While he was yet speaking, there came another and said, “The Chaldeans formed three groups and made a raid on the camels and took them and struck down the servants with the edge of the sword, and I alone have escaped to tell you.”

While he was yet speaking, there came another and said, “Your sons and daughters were eating and drinking wine in their oldest brother’s house, and behold, a great wind came across the wilderness and struck the four corners of the house, and it fell upon the young people, and they are dead, and I alone have escaped to tell you.”

Job 1:13-19

Then he lost his health.

So Satan went out from the presence of the LORD and struck Job with loathsome sores from the sole of his foot to the crown of his head.

Job 2:7

Most of the book of Job consists of a debate between Job and three of his friends over the reason for his suffering.  They insisted that the suffering was the result of some sin in his life but he knew that was not the case.  The debate ended when God spoke to Job.

 

Then the LORD answered Job out of the whirlwind and said:

“Who is this that darkens counsel by words without knowledge?
Dress for action like a man;
I will question you, and you make it known to me.
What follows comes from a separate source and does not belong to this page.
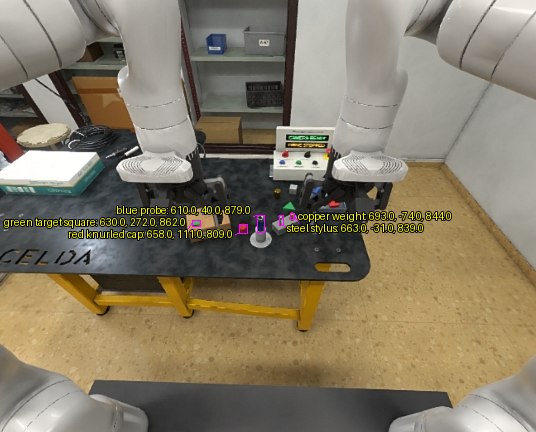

“Where were you when I laid the foundation of the earth?
Tell me, if you have understanding.”

Job 38:1-4

This was followed by a series of questions designed to show that Job was unable to understand the works of God and therefore had no right to question the justice of what he did.  Here was Job’s response to the questions.

Then Job answered the LORD and said:

“I know that you can do all things,
and that no purpose of yours can be thwarted.
‘Who is this that hides counsel without knowledge?’
Therefore I have uttered what I did not understand,
things too wonderful for me, which I did not know.
‘Hear, and I will speak;
I will question you, and you make it known to me.’
I had heard of you by the hearing of the ear,
but now my eye sees you;
therefore I despise myself,
and repent in dust and ashes.”

Job 42:1-6

God never explained to Job why he suffered; instead he demonstrated that his knowledge was so far superior to that of Job that Job had no right to expect that he could understand all that God did.  He learned the truth that Paul would declare in 2 Corinthians 5:7, “We walk by faith, not by sight.”  Of course those of us who have read the book of Job do know the reason for his suffering.

And the LORD said to Satan, “Have you considered my servant Job, that there is none like him on the earth, a blameless and upright man, who fears God and turns away from evil?”

Then Satan answered the LORD and said, “Does Job fear God for no reason? Have you not put a hedge around him and his house and all that he has, on every side? You have blessed the work of his hands, and his possessions have increased in the land. But stretch out your hand and touch all that he has, and he will curse you to your face.”

And the LORD said to Satan, “Behold, all that he has is in your hand. Only against him do not stretch out your hand.” So Satan went out from the presence of the LORD.

Job 1:8-12

I said at the beginning of this post that at times I have wondered about God’s fairness.  In a few cases I have been able to see that the things I considered unfair turned out to be for my good.  In the majority of the cases I never understood the reason but I have learned to trust God and not insist on an explanation.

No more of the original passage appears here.